Entertainment

Roku Channel Store Hangs Out Shingle

Roku Digital Video Player

Roku Digital Video Player

Roku is making additional types of content available via its set-top players with the introduction of the Roku Channel Store. Participants so far include Pandora, Facebook Photos, Revision3, Mediafly, TWiT, blip.tv, Flickr, FrameChannel, Motionbox and MobileTribe.

Other providers are developing apps for the Roku Channel Store; as they are ready, they will appear there automatically, the company said. Existing Roku channels include Netflix, Amazon Video On Demand and MLB.TV.

Roku plans to roll out the Channel Store as a free upgrade to its existing customers over the next two weeks.

Content Everywhere

Roku seized upon the nascent “TV Everywhere” business model when it entered the market in May 2008, customizing it for its own family of players. Comcast and Time Warner are among those promoting the concept — essentially, allowing customers to watch certain premium content online.

Roku is leveraging the same consumer demand for flexible content but channeling it to the television set.

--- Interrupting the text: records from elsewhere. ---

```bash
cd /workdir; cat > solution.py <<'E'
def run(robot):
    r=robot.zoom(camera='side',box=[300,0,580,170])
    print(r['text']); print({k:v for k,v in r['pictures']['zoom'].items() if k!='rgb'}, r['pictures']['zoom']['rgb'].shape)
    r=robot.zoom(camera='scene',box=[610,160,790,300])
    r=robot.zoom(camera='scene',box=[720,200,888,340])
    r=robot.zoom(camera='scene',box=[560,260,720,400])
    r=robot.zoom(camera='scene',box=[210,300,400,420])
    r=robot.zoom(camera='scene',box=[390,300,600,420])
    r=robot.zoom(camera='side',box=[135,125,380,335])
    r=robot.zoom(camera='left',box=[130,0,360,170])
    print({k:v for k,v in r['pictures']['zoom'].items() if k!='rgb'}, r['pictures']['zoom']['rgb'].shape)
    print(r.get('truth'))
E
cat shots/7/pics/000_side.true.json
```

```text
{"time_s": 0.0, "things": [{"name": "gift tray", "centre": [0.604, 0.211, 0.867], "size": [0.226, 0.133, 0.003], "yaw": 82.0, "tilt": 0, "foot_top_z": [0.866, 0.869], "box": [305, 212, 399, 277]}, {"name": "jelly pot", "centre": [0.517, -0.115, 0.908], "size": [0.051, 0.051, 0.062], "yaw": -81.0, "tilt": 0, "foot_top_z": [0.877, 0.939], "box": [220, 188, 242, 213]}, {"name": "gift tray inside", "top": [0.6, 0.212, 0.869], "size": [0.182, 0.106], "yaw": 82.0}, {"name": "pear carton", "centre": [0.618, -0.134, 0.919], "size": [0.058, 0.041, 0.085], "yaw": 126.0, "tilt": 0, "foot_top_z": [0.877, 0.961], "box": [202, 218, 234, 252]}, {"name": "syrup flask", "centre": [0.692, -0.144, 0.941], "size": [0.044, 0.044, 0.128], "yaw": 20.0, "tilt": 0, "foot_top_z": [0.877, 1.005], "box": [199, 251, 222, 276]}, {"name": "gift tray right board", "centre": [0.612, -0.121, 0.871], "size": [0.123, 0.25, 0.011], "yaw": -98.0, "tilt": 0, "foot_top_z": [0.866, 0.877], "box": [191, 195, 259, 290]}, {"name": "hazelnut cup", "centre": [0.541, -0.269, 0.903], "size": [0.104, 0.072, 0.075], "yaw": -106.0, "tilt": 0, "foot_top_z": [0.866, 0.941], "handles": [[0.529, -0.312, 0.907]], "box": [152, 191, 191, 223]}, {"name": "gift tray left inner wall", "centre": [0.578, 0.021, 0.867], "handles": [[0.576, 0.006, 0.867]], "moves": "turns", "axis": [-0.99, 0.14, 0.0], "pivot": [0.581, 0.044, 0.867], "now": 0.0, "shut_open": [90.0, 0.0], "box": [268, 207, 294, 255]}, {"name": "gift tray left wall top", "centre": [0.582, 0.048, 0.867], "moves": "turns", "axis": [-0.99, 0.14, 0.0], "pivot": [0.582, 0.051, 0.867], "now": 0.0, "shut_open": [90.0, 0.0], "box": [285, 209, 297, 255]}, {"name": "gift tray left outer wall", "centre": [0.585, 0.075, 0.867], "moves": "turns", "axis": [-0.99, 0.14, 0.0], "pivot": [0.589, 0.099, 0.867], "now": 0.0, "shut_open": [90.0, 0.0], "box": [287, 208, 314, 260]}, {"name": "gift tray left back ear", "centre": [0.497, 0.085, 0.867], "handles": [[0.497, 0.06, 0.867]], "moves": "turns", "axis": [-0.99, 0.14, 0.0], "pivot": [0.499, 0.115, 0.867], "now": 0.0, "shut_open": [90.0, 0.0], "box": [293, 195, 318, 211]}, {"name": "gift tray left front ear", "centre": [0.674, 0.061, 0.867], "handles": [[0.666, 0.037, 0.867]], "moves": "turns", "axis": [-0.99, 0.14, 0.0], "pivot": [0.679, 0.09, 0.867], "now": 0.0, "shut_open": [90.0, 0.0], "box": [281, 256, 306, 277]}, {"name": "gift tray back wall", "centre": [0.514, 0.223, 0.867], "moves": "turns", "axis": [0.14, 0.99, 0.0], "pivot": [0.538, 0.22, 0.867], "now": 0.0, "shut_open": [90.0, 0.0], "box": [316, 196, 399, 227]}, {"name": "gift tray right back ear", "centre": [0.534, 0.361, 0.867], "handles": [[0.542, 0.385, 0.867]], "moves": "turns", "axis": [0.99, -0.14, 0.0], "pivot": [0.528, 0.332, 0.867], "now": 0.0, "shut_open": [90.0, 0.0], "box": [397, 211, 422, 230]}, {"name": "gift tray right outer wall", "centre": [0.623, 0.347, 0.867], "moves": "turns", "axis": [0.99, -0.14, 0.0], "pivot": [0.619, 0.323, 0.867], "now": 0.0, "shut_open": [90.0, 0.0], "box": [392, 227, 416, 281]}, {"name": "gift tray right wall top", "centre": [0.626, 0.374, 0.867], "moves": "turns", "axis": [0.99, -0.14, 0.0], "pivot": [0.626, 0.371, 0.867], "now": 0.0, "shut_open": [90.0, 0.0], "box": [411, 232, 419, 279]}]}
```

“Our focus is on delivering great content to the TV from a variety of sources,” spokesperson Brian Jaquet told the E-Commerce Times.

Despite the ubiquity of computers and the increasing consumption of multimedia via smartphones, “the TV still rules the roost inside homes,” said Jaquet.

A typical use of the platform would be uploading a video of his daughter at Halloween to a channel partner site, which his parents could then access to watch on their Roku-equipped TV, he suggested.

“The point of our open platform and SDK is to deliver more and more content — perhaps content that people don’t normally associate with television — to the living room,” Jaquet noted.

One Screen in the Cloud

Another way to think of Roku’s business model is as “one screen in the cloud,” Michael Gartenberg, vice president of strategy and analysis with Interpret, told the E-Commerce Times.

“Essentially, what they are doing is taking the TV set — whether it is a standard appliance or a high-def monster — and enhancing it with content the consumer wants to see,” he said.

The customizability of the content is important.

“The consumer decides to select what is most interesting,” noted Gartenberg. “Someone who is not interested in Facebook, for example, can keep that particular channel hidden.”

Whether this model really begins to get traction will depend on large part in the partnerships Roku is able to ink, he said.

This is not necessarily an easy challenge.

“People don’t tend to make artificial distinctions between their screens — their PCs or mobile phones or television sets,” Gartenberg pointed out. “However, the content owners and companies that control these screens certainly do think of these channels as very different, each having its own revenue model.”

These barriers will come down, he predicted, in large part because the demand is there, and because consumers have such varying tastes and expectations that a one-size-fits-all content-shifting model is unlikely to work.

“For some people, content shifting is about watching ‘Lost’ on their PCs. For others, it is about streaming Internet content onto their TV sets,” Gartenberg said.

The content providers, for their part, have an interest in increasing the number of viewers of their digital products as this usually translates into increased ad revenues or subscription fees — or both.